O encontro de sábado 11 rendeu legal. Muitos pontos de vista enriquecedores que realmente me fizeram apreciar mais o livro. Não que não esteja gostando, mas não estava imensamente apaixonado — ainda não estou, mas agora subiu na minha avaliação. Apreciar um livro coletivamente multiplica mesmo a experiência.
Segue um resumo do que lembro. Com certeza, não é tudo. Então, quem puder complementar com o que faltou ou mais observações, por favor…
Assustador
O livro é muito atual nesta época de catástrofe ambiental e volta do autoritarismo. Tanto que esse aspecto de realismo chega a causar incômodo. Mas isso também torna o livro mais interessante e instigante.
Humor corrosivo
Ao mesmo tempo, tem situações engraçadas — algumas até hilárias —, apesar de ser um humor trágico e nervoso, em meio ao horror completo.
Passividade
Souza é um reclamão, com muitas ideias e pouca ação. Um cara nostálgico que fica lembrando do passado de modo estéril. Pode não despertar tanta empatia. Mas é possível compreender ou até se identificar com ele.
Sobre a passividade de Souza, foi mencionado o ótimo (apesar de chocante) filme Não Fale o Mal (a versão original europeia) — (alerta de spoiler conceitual leve) coisas horríveis acontecem porque as vítimas, no fundo, deixam acontecer.
Somos como Souza?
A falta de atitude de Souza é como a inércia das pessoas hoje frente às crises, principalmente ambientais. Mas podemos condená-lo por isso?

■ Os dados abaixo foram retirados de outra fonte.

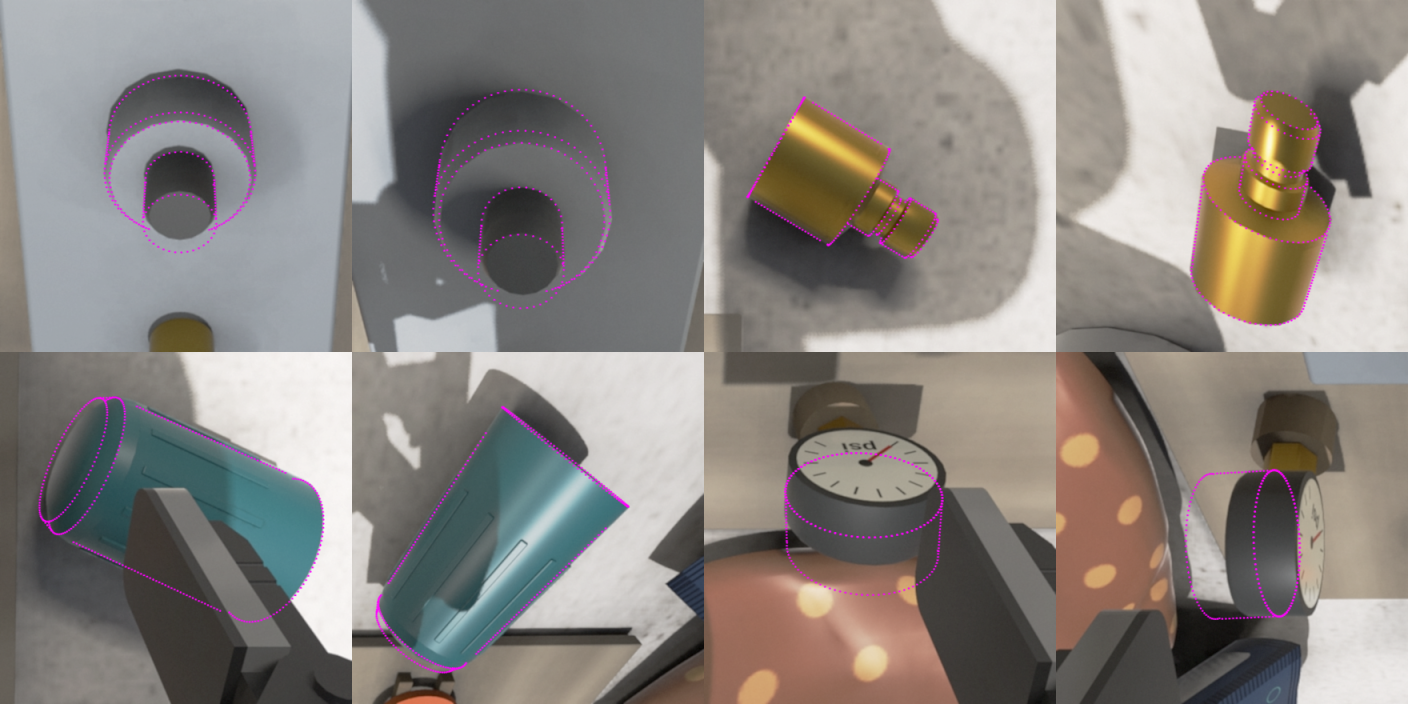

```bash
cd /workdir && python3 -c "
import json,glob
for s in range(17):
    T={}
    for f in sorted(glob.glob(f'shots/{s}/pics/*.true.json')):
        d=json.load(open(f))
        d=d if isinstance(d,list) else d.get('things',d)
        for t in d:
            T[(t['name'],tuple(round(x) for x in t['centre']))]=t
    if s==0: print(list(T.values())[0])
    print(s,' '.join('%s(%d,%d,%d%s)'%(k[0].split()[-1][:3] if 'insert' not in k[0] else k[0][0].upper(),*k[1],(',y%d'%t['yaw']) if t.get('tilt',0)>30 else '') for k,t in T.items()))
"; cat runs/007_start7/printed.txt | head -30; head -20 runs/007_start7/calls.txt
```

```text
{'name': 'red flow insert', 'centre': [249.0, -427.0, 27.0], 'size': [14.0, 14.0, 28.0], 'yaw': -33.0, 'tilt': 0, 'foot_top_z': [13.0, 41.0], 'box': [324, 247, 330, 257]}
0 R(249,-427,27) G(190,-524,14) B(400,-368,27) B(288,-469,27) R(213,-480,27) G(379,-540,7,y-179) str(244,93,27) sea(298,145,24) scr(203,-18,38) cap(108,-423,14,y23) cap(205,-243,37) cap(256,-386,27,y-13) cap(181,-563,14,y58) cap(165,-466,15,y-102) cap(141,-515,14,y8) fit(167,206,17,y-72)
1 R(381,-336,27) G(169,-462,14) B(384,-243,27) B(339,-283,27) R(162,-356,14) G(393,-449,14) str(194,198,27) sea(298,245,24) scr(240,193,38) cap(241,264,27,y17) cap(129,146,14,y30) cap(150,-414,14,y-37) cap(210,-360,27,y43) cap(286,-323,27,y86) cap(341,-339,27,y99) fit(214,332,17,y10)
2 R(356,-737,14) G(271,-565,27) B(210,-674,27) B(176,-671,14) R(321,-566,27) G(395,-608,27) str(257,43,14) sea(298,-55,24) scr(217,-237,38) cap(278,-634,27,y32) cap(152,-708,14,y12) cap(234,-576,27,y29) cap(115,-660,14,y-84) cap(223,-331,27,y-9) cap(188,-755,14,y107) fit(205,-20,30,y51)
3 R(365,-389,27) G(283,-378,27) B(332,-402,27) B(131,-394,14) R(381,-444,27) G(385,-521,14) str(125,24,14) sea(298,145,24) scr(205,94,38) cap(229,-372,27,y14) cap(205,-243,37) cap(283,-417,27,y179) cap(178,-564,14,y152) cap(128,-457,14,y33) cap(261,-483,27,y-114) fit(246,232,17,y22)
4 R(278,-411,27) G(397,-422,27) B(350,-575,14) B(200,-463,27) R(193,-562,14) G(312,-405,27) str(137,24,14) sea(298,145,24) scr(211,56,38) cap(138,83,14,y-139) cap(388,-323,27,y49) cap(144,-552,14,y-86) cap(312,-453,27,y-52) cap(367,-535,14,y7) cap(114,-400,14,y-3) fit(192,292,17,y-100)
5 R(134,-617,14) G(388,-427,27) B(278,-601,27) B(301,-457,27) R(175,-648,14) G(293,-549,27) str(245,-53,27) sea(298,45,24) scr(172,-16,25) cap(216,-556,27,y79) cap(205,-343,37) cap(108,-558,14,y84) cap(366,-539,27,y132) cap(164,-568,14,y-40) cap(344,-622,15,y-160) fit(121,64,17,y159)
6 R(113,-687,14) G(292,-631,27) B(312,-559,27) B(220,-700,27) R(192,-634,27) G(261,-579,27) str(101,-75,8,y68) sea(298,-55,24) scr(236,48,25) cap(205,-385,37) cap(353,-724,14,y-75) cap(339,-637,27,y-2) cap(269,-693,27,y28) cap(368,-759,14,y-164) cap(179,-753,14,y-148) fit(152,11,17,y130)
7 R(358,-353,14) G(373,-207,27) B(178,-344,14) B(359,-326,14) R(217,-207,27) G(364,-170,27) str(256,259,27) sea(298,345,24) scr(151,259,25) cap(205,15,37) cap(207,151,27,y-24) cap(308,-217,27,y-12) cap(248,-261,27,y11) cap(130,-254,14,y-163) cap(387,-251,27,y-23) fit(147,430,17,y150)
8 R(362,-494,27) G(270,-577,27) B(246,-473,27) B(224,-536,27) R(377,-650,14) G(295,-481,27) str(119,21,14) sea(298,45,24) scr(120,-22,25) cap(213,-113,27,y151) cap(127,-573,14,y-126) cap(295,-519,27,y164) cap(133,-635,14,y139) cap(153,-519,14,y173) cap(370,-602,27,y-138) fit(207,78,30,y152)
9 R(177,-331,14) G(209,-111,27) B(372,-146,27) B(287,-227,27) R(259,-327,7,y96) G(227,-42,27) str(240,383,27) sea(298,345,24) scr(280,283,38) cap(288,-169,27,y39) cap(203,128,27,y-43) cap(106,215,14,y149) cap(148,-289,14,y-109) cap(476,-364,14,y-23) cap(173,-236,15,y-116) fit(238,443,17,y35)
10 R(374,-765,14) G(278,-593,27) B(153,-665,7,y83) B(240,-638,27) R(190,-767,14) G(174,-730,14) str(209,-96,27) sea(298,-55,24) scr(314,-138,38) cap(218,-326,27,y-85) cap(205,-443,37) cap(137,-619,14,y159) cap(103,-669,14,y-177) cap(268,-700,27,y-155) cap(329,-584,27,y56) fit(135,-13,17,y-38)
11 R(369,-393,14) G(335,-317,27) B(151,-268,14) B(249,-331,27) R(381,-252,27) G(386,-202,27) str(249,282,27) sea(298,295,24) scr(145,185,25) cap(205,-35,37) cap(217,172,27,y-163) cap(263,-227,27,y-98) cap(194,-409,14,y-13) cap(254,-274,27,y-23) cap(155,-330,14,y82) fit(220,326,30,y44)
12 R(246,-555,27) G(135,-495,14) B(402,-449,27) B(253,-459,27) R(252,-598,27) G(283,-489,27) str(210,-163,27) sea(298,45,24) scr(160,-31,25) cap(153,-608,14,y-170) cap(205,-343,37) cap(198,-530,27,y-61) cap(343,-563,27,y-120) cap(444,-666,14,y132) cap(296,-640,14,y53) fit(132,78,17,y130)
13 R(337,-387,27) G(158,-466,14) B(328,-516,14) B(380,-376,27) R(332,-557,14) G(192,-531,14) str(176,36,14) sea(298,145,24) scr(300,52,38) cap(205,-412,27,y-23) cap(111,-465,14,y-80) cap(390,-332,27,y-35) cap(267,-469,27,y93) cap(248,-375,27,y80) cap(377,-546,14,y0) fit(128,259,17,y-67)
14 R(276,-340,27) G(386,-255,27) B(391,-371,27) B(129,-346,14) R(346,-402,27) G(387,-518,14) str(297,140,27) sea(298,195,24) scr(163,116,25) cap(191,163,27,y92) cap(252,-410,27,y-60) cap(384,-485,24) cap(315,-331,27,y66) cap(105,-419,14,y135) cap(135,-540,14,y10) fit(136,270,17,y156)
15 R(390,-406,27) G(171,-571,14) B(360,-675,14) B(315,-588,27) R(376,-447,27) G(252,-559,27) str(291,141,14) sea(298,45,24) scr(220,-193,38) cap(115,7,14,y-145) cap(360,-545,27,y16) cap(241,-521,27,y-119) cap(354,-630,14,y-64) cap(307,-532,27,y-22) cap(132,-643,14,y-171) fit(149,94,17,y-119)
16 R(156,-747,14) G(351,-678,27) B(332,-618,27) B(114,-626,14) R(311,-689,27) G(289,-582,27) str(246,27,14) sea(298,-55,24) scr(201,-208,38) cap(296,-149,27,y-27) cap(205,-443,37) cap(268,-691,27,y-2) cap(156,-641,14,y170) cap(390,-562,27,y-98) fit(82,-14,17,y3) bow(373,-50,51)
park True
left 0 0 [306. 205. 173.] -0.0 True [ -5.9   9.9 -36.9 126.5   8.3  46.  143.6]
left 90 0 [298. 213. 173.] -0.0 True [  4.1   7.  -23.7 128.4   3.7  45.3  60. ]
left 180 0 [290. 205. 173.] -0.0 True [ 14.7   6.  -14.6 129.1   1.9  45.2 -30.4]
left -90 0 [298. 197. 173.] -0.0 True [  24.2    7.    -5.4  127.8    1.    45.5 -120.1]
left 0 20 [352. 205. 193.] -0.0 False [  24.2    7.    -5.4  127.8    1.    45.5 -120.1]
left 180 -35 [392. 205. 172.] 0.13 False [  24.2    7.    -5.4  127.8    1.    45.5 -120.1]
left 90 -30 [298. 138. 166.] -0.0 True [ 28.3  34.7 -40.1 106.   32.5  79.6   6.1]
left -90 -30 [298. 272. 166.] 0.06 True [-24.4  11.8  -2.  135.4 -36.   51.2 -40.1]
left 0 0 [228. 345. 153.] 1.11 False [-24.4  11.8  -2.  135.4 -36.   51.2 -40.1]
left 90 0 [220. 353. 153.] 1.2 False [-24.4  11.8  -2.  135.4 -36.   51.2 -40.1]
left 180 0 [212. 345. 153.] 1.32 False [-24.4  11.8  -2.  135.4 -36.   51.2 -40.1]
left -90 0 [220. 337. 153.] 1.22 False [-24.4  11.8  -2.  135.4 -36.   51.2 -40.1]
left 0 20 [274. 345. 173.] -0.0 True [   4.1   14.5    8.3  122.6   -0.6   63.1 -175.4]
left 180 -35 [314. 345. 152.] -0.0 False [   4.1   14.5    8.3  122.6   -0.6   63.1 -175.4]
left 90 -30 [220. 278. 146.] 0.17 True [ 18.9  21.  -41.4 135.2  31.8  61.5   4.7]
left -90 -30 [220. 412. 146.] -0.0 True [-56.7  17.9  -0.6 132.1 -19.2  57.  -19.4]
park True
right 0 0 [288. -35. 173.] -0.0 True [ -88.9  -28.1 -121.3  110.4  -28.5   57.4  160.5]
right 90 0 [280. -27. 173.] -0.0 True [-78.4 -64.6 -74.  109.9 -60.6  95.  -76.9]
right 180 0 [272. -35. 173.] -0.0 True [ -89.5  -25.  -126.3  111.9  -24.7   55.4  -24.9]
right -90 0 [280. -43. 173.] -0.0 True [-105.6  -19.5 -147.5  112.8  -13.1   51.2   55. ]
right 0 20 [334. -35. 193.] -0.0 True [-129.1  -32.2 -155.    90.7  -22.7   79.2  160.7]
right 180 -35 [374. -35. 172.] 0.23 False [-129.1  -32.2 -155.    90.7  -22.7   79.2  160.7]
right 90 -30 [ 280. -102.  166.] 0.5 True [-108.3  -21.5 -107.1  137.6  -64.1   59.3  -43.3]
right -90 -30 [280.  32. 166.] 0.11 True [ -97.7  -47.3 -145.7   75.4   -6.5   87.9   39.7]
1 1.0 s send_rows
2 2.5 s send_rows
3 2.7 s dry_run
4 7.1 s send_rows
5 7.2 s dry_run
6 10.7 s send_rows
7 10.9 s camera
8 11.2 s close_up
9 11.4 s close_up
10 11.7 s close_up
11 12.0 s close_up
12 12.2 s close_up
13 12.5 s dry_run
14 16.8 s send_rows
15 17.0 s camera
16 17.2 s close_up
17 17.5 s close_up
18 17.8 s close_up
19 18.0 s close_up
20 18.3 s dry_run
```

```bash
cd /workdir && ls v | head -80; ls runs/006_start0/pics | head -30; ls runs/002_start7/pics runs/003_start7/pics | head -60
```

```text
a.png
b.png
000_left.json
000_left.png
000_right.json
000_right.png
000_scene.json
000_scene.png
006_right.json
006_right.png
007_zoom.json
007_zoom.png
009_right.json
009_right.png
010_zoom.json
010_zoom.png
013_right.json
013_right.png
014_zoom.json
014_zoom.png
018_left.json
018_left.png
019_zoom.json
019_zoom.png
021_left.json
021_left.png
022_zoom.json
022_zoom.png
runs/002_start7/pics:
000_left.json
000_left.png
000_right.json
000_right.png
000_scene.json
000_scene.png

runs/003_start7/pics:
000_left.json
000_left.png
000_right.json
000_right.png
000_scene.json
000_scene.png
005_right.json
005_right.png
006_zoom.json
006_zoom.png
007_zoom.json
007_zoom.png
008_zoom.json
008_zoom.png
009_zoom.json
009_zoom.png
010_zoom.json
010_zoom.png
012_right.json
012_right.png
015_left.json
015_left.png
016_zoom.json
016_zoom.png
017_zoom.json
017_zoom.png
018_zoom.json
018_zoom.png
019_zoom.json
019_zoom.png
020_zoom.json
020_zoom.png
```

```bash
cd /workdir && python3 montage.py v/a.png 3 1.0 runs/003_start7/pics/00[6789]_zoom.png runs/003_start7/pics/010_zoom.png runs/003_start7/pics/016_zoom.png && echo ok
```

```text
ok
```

Ele não nasceu desse jeito. De certa forma, foi moldado pelo ambiente cultural, social e político, assim como as pessoas são, disfarçadamente, controladas hoje.
Transformação
O elemento fantástico do furo na mão parece coincidir com uma abertura em sua visão. Quando o buraco se completa, ele passa a enxergar de olhos mais abertos a desgraça ao redor, e sua vida se torna um caos.
Casal
Apesar de Souza destratar e, às vezes, esquecer da esposa, sua personalidade é ambígua. Além de não sabermos exatamente quem culpar nos desentendimentos do casal, o terno carinho que ele guarda pela esposa torna seus sentimentos mais complexos.
O amor que foi morrendo entre o casal, de certo modo, é um reflexo da lenta morte do mundo. Não é difícil se identificar com essa situação.
É especialmente marcante a cena de flashback com a esposa tocando piano, como ela foi suprimindo seus impulsos artísticos, e a culpa que Souza sente por isso, em como ele foi se afastando e, assim, influenciando a distância e frieza entre o casal. Isso enriquece e traz uma profunda dimensão pessoal à história.
Emergência climática
Cenas como a do avô derrubando árvores com Souza ainda criança, a extinção da Amazônia e sua transformação em um deserto, e a ausência completa de expressões vivas da natureza que não o ser humano fazem pensar muito na atual emergência climática e ecológica.
É algo gravíssimo, acontecendo quase na frente de nossos olhos, que muitas vezes não damos muita atenção. Mas também falta liberdade e condições para que as pessoas possam fazer algo. A sutil dominação e o condicionamento são barreiras. Não estamos imunes a isso.
Um exemplo de condicionamento é o sobrinho, alguém que já nasceu naquela terra apocalíptica. Não sente falta de natureza porque nunca viu, não sabe o que é.
O que fazer
Assim como Souza parece impotente, também é possível se sentir assim diante do mundo atual. Mas o próprio clube de leitura é um exemplo de fazer algo ativamente que vai um pouco contra a acelerada, algorítmica e ideológica cultura dominante.
Outro exemplo é o modo mais alternativo com que algumas das pessoas participantes usam a internet, com sites pessoais afastados das big techs, redes sociais contraculturais etc.
Chama a atenção no livro a ausência quase completa da tecnologia de informação, já que em 1983, quando o livro foi publicado, já havia computadores e previsões sobre sua futura dominação.